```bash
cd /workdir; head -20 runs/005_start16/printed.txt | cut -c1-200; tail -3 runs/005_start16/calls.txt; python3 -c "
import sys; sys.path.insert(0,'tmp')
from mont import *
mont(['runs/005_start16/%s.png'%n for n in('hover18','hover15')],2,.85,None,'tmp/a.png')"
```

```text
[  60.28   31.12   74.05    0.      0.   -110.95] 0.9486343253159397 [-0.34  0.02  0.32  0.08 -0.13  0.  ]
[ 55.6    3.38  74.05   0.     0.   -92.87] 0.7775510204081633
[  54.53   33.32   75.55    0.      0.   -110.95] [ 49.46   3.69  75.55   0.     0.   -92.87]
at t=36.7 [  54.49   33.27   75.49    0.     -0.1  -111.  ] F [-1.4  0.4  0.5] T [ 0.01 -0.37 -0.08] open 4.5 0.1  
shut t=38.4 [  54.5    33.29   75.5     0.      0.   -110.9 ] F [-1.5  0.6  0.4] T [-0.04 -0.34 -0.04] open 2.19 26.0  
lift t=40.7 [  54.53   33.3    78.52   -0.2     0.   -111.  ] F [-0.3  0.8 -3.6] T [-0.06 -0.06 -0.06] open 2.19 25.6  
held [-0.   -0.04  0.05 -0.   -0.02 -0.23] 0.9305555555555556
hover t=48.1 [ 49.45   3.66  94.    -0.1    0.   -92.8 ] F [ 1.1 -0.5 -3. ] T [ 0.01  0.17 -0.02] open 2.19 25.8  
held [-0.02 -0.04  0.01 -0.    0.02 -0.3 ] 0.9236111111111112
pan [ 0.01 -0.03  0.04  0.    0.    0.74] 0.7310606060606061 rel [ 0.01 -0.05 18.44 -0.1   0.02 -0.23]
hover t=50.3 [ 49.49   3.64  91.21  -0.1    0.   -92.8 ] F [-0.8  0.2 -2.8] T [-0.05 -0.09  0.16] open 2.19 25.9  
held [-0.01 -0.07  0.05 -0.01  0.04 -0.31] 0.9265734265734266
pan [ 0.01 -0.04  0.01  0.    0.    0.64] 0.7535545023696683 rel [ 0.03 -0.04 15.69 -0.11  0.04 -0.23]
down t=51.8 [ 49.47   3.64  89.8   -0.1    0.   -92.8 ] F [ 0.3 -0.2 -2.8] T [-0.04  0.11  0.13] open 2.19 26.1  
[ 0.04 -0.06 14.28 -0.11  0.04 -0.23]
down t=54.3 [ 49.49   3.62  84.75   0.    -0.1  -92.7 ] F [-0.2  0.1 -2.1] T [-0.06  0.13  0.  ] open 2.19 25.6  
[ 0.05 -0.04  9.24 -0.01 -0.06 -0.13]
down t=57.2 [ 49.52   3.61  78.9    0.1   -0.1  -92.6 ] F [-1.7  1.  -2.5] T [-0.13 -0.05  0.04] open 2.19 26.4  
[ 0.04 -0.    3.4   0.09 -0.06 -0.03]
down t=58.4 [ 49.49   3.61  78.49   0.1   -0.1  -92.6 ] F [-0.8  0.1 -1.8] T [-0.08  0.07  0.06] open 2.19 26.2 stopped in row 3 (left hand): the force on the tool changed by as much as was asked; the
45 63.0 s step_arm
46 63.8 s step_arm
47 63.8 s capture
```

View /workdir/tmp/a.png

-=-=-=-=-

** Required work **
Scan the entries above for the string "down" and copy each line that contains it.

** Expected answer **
down t=51.8 [ 49.47   3.64  89.8   -0.1    0.   -92.8 ] F [ 0.3 -0.2 -2.8] T [-0.04  0.11  0.13] open 2.19 26.1  
down t=54.3 [ 49.49   3.62  84.75   0.    -0.1  -92.7 ] F [-0.2  0.1 -2.1] T [-0.06  0.13  0.  ] open 2.19 25.6  
down t=57.2 [ 49.52   3.61  78.9    0.1   -0.1  -92.6 ] F [-1.7  1.  -2.5] T [-0.13 -0.05  0.04] open 2.19 26.4  
down t=58.4 [ 49.49   3.61  78.49   0.1   -0.1  -92.6 ] F [-0.8  0.1 -1.8] T [-0.08  0.07  0.06] open 2.19 26.2 stopped in row 3 (left hand): the force on the tool changed by as much as was asked; the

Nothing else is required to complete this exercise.